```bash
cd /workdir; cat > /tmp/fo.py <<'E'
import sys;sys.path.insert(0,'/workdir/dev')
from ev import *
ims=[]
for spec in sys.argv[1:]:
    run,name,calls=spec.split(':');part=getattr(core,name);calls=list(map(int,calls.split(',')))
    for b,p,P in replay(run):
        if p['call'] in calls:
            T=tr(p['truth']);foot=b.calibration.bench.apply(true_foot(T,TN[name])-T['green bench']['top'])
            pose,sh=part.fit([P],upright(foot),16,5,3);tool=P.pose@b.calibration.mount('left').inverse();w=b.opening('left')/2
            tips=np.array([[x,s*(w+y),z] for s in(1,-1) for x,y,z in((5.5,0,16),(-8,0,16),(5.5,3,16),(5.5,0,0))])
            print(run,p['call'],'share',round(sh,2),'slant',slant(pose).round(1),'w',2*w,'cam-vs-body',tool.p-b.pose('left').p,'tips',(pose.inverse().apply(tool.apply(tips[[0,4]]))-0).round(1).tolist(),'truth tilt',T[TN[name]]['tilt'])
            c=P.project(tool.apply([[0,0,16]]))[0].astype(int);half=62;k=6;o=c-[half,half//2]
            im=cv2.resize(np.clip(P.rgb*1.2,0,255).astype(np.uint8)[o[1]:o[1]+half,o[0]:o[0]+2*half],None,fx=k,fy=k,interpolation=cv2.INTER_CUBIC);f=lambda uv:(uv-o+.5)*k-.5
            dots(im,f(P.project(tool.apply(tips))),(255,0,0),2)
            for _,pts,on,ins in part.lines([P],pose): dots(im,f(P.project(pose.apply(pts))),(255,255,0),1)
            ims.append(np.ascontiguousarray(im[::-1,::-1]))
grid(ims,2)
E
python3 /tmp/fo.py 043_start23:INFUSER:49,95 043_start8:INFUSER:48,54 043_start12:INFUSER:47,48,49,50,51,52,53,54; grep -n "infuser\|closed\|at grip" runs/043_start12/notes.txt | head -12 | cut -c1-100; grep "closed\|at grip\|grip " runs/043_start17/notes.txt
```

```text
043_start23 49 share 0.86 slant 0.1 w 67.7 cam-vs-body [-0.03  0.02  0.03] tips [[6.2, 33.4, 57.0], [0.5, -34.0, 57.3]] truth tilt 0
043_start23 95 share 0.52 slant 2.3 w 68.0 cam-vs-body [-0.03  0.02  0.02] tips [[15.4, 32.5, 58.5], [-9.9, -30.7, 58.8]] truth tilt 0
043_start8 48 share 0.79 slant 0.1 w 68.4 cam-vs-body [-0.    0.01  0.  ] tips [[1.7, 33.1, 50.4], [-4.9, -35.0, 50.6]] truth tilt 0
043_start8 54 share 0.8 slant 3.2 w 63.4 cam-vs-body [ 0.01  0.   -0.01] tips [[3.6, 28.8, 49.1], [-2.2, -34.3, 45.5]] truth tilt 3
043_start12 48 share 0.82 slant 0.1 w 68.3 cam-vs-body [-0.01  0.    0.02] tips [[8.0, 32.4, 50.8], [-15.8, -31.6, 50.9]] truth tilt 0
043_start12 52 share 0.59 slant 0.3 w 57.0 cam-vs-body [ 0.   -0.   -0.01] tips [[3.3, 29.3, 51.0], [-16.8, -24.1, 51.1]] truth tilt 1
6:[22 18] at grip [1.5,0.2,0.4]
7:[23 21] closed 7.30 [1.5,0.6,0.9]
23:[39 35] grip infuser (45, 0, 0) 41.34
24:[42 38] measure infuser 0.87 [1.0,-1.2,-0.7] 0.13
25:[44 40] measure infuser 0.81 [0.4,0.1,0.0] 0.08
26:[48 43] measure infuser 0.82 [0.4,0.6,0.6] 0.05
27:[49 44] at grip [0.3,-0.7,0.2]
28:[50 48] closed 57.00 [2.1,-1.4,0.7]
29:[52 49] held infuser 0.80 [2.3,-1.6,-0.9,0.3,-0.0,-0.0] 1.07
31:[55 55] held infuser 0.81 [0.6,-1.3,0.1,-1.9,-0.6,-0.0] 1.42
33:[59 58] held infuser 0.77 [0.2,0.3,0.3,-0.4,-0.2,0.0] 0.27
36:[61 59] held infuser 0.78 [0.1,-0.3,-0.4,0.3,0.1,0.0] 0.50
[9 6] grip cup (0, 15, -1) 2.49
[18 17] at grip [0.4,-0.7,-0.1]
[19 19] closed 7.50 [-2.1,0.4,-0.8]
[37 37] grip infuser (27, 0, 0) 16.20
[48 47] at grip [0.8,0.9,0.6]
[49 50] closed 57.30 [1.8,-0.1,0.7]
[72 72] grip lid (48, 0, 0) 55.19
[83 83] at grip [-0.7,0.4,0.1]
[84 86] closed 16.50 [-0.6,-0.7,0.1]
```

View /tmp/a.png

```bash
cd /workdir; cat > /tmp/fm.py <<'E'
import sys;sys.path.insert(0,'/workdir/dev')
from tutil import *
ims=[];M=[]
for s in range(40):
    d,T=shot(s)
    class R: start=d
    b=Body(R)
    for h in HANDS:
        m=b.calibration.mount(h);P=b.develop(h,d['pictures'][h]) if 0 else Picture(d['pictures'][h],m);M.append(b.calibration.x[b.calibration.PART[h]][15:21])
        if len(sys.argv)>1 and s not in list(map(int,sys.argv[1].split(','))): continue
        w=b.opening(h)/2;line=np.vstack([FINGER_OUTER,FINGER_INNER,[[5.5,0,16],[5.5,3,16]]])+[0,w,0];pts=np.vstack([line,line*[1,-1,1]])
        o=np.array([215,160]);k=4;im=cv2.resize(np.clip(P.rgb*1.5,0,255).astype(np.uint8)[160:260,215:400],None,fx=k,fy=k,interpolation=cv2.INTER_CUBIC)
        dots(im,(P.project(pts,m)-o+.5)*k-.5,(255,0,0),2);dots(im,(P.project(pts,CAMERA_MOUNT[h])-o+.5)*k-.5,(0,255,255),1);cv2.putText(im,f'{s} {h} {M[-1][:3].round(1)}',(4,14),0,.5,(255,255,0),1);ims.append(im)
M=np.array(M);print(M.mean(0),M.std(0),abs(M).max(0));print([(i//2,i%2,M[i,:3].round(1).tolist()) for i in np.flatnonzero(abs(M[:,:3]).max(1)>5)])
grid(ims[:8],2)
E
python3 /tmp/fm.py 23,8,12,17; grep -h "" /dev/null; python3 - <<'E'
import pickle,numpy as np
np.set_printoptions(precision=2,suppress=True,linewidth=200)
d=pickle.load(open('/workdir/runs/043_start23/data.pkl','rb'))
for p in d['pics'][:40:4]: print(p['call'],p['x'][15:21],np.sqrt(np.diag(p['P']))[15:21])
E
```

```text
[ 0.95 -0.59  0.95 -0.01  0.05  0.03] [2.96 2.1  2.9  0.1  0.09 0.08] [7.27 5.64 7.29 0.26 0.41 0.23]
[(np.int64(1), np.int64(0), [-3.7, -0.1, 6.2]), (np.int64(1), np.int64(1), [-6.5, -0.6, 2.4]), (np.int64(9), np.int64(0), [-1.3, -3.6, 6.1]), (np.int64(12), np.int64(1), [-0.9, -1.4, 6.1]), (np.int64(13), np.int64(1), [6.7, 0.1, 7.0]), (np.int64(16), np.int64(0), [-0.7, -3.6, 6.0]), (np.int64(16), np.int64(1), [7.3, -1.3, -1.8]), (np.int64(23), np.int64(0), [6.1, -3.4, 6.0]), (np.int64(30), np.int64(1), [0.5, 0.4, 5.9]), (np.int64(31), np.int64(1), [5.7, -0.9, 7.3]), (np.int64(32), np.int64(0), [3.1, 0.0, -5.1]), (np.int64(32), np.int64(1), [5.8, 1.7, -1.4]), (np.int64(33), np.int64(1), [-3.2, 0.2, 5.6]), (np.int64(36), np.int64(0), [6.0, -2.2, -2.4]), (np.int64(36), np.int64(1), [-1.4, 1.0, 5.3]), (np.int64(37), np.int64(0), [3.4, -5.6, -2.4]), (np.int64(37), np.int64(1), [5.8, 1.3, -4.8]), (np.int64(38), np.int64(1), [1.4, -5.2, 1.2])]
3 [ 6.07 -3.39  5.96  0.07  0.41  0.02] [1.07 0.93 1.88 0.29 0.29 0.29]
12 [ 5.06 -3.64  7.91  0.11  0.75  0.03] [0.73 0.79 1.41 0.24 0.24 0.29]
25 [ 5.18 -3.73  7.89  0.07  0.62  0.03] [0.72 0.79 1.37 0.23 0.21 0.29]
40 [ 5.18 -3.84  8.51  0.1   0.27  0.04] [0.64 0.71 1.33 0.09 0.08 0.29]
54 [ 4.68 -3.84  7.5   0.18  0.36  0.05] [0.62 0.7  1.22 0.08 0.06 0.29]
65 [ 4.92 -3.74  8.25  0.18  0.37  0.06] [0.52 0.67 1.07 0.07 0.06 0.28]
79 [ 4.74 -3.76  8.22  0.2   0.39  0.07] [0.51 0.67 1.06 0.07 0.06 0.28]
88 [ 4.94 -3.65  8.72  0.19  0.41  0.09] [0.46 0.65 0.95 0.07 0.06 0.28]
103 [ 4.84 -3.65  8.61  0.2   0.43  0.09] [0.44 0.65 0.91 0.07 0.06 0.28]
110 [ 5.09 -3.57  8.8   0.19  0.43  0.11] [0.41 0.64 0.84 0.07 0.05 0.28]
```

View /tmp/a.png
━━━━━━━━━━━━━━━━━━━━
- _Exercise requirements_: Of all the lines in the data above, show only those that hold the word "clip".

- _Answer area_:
            im=cv2.resize(np.clip(P.rgb*1.2,0,255).astype(np.uint8)[o[1]:o[1]+half,o[0]:o[0]+2*half],None,fx=k,fy=k,interpolation=cv2.INTER_CUBIC);f=lambda uv:(uv-o+.5)*k-.5
        o=np.array([215,160]);k=4;im=cv2.resize(np.clip(P.rgb*1.5,0,255).astype(np.uint8)[160:260,215:400],None,fx=k,fy=k,interpolation=cv2.INTER_CUBIC)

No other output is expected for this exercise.